We live longer than we did a long time ago, so expect to live to say a median of 80 or more. And according to this dinky ING retirement calculator i have next to me (workmate dropped it on my desk lol 5 minutes ago) here is the break down of figures

Age: 30 (in a couple of weeks at least)
$: we'll say the average median income - $40k
and we'll say a 30 year cycle of saving

from the ING calc:

@4%: 30 years: 137k

@6%: 30 years: 194k

@8%: 30 years: 279k

Break down into 15 years and then into weeks:

@4%: 137/15 = 9.13k, 9.13k/52 = $175 per week extra

@6%: 194/15 = 12.93k, 12.93k/52 = $248 per week extra

@8%: 279/15 = 18.6k, 18.6k/52 = $357 per week extra

now looking at the figures - it appears to be okay.
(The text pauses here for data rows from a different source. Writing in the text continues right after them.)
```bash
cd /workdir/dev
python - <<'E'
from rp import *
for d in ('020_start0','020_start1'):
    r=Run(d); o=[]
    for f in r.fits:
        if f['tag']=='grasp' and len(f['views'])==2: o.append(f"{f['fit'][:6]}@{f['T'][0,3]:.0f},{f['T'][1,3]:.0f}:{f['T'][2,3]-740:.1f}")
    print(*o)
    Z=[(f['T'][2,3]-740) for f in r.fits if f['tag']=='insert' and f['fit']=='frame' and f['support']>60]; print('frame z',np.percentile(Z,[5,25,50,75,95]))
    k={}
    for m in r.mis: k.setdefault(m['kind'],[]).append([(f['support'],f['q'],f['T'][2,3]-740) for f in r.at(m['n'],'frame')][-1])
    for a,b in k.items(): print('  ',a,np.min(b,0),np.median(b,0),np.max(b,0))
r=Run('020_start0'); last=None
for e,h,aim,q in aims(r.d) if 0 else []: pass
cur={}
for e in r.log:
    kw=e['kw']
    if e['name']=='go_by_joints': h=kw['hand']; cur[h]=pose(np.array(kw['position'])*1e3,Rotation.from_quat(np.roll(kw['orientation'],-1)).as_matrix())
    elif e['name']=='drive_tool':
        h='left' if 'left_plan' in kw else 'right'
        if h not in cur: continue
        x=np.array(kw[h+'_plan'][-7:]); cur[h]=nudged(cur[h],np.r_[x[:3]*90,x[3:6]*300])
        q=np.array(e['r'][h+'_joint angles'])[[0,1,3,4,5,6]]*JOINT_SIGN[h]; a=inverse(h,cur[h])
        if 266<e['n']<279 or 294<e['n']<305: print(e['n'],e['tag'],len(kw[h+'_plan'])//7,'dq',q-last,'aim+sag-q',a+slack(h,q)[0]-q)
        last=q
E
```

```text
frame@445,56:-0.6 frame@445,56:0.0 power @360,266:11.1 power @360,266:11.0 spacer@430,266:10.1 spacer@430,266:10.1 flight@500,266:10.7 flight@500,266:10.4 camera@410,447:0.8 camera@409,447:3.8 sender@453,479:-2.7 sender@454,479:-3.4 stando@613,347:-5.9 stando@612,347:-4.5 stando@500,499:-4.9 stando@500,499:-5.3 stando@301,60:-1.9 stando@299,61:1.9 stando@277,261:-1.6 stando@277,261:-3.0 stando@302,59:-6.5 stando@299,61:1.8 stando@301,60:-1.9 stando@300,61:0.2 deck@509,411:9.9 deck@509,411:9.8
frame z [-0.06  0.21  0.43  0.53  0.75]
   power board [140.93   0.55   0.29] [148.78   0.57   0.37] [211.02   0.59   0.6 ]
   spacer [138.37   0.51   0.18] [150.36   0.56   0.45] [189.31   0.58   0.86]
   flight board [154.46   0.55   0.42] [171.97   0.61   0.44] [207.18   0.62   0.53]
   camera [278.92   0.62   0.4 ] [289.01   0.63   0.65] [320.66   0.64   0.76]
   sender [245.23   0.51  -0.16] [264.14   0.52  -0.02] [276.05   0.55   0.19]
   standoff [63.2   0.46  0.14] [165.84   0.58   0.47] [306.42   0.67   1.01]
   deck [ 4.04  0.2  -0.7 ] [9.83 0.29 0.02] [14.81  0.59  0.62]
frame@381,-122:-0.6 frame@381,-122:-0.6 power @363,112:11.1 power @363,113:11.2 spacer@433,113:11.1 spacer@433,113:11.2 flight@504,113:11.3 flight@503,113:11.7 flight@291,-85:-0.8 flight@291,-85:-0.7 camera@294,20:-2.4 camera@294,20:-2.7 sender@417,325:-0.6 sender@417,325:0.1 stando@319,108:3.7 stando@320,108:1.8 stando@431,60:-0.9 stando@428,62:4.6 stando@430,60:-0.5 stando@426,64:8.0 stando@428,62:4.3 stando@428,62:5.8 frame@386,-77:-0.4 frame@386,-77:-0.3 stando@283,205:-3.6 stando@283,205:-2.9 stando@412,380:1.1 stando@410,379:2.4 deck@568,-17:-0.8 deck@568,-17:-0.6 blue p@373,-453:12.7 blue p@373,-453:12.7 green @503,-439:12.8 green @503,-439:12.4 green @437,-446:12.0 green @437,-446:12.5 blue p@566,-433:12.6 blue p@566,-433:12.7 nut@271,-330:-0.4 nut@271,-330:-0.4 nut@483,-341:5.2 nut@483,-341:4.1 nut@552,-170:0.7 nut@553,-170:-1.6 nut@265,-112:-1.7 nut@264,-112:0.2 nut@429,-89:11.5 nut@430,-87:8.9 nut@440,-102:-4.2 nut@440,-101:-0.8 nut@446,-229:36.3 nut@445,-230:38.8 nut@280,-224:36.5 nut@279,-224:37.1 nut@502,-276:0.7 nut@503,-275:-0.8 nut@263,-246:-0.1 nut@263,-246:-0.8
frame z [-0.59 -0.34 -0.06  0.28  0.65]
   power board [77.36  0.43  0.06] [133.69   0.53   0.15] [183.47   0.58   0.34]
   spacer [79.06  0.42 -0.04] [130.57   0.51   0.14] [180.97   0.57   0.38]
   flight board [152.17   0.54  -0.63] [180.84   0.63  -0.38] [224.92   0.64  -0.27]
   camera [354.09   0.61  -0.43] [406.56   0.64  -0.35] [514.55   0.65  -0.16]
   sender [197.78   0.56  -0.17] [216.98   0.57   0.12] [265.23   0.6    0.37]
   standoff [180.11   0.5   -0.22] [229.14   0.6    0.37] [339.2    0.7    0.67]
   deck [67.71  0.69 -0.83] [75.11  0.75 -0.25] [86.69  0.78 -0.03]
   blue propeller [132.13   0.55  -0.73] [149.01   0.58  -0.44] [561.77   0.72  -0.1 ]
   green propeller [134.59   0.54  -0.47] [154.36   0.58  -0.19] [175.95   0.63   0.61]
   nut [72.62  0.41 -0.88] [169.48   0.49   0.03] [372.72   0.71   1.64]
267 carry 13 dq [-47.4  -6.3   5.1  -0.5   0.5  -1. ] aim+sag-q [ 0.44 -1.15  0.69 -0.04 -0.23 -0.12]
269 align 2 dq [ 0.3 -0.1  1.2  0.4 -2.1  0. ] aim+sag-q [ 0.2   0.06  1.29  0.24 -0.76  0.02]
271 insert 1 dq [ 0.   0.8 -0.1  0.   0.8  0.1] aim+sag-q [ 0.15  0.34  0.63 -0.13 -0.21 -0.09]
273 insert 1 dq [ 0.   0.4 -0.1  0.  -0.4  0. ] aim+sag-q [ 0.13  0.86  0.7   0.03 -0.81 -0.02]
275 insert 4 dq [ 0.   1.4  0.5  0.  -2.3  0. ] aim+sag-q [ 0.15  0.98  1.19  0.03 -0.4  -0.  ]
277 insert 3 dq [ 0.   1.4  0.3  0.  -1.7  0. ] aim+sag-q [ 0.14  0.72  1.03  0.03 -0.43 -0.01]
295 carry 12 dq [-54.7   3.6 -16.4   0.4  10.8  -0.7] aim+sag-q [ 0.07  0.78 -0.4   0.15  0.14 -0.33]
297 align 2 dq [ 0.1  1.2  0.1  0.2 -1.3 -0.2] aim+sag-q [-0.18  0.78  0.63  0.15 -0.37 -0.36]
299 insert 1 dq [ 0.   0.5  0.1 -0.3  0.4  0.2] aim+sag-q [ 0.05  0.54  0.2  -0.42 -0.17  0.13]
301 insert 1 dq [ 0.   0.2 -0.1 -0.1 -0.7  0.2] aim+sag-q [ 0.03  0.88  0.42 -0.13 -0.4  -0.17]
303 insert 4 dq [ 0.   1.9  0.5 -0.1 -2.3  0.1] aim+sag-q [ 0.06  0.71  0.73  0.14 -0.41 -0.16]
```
But one can never guess the cost of living in the future, what future govt's will decide or if fund management companies will crash or not. Its all a lot of crystal ball gazing and if you are set on KS, then you'll have to do more research and understand a lot more of what will be involved before putting pen to paper.

Now - the govt is going to come into a heap of money.. but where will they spend it is the next question.
Take for instance, the australian schemes and the compulsory savings they have there.

Australian govt is sitting on 3 trillion dollars and is looking to invest it and that is only after 10 years. You have to wonder what NZ will sit on and what will be done with the money! And it will always change with whoever is in power.

Now back in the 80's muldoon changed laws, accessed the super money and we got a couple of dams, marsden point etc. he re-invested back into NZ infrastructure and NZ went up one step :)

But considering the lack of financial confidence of Labours previous budgets, what can we expect if they stay in govt and have this little nest egg sitting there waiting to be used? What will happen, when will it happen and what abuses of the money we entrust into the govt will happen (and it will happen).

so - for those keen on KS or looking at it, take a broader perspective and see where it takes you. You can never be admonished for asking good questions :)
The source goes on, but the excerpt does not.